Kane and Son reignite Champions League race as Spurs run riot against Arsenal - player ratings
Harry Kane and Son Heung-min moved Tottenham to within a point of Arsenal in the race for fourth place, both scoring in a 3-0 victory as a disastrous first half ended the Gunners’ chances of sealing the place on enemy territory.
A red card for Rob Holding, a penalty conceded by Cedric Soares and a stooping header by Harry Kane for his second of thegame gave Spurs an imperious half-time advantage that they then added to just two minutes after the break.
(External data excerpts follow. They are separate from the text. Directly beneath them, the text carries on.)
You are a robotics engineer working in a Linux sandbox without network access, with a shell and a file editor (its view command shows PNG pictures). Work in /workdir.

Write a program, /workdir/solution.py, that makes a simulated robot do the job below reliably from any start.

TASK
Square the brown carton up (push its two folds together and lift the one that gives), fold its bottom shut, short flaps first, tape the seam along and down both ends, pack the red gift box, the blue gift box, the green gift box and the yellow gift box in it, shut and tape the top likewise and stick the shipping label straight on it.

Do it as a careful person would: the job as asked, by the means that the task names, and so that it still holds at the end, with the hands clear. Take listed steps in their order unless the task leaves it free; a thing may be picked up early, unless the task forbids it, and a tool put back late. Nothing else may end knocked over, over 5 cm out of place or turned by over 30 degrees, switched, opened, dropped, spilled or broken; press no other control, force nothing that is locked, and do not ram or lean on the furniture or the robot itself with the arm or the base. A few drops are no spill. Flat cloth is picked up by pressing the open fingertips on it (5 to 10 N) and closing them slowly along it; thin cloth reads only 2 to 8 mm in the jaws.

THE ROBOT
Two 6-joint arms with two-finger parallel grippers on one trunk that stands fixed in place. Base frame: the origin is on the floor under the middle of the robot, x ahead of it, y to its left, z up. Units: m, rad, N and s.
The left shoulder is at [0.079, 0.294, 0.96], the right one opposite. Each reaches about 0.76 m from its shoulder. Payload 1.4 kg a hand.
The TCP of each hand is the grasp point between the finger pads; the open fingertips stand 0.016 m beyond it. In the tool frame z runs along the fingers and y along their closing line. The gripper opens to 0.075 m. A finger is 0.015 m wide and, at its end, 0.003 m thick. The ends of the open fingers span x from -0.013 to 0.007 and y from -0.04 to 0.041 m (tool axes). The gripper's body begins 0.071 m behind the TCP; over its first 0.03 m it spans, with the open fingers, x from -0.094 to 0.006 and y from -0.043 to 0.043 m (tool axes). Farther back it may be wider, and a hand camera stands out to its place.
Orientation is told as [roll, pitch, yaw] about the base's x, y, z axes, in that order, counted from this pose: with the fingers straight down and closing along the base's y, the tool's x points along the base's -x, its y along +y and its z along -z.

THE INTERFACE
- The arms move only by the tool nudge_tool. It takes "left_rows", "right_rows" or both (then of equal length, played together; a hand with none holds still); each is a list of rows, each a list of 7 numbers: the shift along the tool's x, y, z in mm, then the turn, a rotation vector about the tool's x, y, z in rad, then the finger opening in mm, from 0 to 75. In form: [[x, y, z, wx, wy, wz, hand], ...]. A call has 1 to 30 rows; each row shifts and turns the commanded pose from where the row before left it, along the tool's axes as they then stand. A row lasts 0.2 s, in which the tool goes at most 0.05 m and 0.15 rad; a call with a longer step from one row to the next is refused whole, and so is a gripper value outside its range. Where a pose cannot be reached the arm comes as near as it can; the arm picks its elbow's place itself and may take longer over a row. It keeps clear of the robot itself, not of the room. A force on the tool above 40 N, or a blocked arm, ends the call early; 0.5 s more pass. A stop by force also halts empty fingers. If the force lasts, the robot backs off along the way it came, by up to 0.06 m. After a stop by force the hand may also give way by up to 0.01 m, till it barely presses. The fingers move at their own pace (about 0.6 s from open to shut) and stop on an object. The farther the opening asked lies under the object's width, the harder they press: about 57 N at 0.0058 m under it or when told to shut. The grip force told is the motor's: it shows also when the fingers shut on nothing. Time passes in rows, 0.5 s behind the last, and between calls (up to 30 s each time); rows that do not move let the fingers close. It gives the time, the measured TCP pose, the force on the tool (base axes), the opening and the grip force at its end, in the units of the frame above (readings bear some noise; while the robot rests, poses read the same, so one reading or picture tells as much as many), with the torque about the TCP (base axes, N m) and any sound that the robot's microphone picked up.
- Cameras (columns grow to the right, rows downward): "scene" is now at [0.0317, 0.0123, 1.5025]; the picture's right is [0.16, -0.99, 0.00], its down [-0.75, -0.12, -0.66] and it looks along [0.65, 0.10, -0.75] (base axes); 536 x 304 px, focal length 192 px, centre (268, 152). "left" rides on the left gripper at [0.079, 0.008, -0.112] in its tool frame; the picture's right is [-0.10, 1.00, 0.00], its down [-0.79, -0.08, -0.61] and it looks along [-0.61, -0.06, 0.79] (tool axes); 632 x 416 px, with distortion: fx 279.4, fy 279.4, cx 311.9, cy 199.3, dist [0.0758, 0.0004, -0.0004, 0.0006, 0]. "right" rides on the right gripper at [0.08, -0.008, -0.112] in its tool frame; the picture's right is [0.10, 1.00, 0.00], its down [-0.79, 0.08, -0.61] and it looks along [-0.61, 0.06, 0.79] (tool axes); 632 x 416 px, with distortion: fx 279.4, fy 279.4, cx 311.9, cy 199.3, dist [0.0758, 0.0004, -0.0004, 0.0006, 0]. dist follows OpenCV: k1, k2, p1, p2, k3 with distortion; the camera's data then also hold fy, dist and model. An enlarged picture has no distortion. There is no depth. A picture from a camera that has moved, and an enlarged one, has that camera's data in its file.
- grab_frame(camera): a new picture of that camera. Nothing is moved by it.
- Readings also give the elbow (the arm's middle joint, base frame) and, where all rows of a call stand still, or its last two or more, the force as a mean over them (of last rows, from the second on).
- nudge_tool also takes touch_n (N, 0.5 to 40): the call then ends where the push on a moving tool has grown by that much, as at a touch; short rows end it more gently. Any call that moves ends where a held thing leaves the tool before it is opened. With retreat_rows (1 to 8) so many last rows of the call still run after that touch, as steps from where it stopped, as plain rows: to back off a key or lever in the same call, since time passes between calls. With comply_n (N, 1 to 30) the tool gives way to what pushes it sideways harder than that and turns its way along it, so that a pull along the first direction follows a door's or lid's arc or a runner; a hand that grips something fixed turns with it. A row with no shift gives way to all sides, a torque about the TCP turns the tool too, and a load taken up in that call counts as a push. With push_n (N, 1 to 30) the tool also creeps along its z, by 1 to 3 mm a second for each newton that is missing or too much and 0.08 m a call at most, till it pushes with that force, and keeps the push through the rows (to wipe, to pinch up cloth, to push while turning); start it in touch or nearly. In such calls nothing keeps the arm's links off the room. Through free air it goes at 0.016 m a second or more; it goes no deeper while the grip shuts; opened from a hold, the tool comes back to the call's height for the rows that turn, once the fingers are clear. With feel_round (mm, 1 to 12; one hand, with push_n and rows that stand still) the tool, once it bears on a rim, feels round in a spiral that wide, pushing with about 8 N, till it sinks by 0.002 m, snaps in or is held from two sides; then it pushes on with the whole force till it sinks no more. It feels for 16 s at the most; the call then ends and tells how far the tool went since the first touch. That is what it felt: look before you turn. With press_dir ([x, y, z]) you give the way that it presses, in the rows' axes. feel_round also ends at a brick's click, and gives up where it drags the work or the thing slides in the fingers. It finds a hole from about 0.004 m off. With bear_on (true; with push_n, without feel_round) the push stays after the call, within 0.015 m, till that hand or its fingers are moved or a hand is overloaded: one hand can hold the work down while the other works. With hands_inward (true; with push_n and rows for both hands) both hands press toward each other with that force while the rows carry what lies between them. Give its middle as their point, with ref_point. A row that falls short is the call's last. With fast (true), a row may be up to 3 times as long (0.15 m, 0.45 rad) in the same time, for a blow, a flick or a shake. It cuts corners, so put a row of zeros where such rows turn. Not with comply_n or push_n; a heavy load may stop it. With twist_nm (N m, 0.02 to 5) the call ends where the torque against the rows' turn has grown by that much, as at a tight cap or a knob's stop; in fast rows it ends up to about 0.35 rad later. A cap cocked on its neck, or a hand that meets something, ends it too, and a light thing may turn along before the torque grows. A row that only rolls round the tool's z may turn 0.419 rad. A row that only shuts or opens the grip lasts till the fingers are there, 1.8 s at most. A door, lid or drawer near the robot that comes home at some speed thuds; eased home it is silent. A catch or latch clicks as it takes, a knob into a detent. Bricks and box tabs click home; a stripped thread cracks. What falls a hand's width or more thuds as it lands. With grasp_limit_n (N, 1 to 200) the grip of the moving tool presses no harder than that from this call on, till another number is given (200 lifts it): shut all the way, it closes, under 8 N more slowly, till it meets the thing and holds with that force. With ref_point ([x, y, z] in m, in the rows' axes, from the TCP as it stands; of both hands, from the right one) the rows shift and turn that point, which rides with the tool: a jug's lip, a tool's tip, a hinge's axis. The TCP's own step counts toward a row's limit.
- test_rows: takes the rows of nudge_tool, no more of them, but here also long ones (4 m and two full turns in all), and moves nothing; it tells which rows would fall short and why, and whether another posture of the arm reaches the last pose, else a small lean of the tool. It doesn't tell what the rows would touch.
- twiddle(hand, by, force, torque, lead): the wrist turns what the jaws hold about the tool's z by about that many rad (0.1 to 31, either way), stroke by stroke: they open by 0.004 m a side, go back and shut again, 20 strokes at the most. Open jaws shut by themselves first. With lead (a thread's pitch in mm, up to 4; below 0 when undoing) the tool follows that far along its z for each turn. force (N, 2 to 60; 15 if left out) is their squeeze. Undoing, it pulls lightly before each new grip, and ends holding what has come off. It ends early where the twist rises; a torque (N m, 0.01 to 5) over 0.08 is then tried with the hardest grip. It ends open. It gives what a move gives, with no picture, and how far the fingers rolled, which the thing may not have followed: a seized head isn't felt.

It now means Arsenal can ill-afford to drop points in their final two games against Newcastle and Everton and will have to do so with something of a defensive crisis: Holding will now have a suspension to serve while Ben White was deemed not fit enough to come on as a first-half substitute and Gabriel came off injured with 14 minutes to go.
Despite having wrested plenty of momentum back from their north London rivals, Spurs still do not hold their fate in their own hands. Antonio Conte’s side can merely beat Burnley and Norwich and hope the Gunners slip up.Player ratings
- Royal 7
- Sanchez 7
- Dier 7
- Davies 8
- Sessegnon 7
- Bentancur 8
- Hojbjerg 8
- Kulusevski 7
- Son 9
- Kane 9
- Bergwijn 6
- Rodon 6
- Moura 7
- Ramsdale 7
- Tomiyasu 6
- Holding 2
- Gabriel 5
- Cedric 5
- Xhaka 6
- Elneny 6
- Saka 6
- Odegaard 6
- Martinelli 7
- Smith-Rowe 6
- Lacazette 6
- Tavares 6
AnalysisKane: Pressure is on Arsenal now
By i‘s chief football writer Daniel Storey at the Tottenham Hotspur Stadium
They have probably forgiven Harry Kane now, on reflection. One of their own temporarily appeared to be about to become one of them last summer, a clear indication that Kane wished to leave, presumably to join Manchester City. Maybe he’d have become their hero too. Maybe he would have revelled in the trophies. Maybe he would have entered another level of footballing superstardom. But surely it would never quite have felt like this.
“One of our own,” they sang again in the South stand after Kane’s second goal, the direct result of man who is just incredibly good at being in the right place at the right time for what his team needs. Link the play and drop deep? Fine boss. Drift out wide to create an overlap? Whatever you want. Score 180 Premier League goals of a ludicrously wide variety over eight seasons? Goes without saying.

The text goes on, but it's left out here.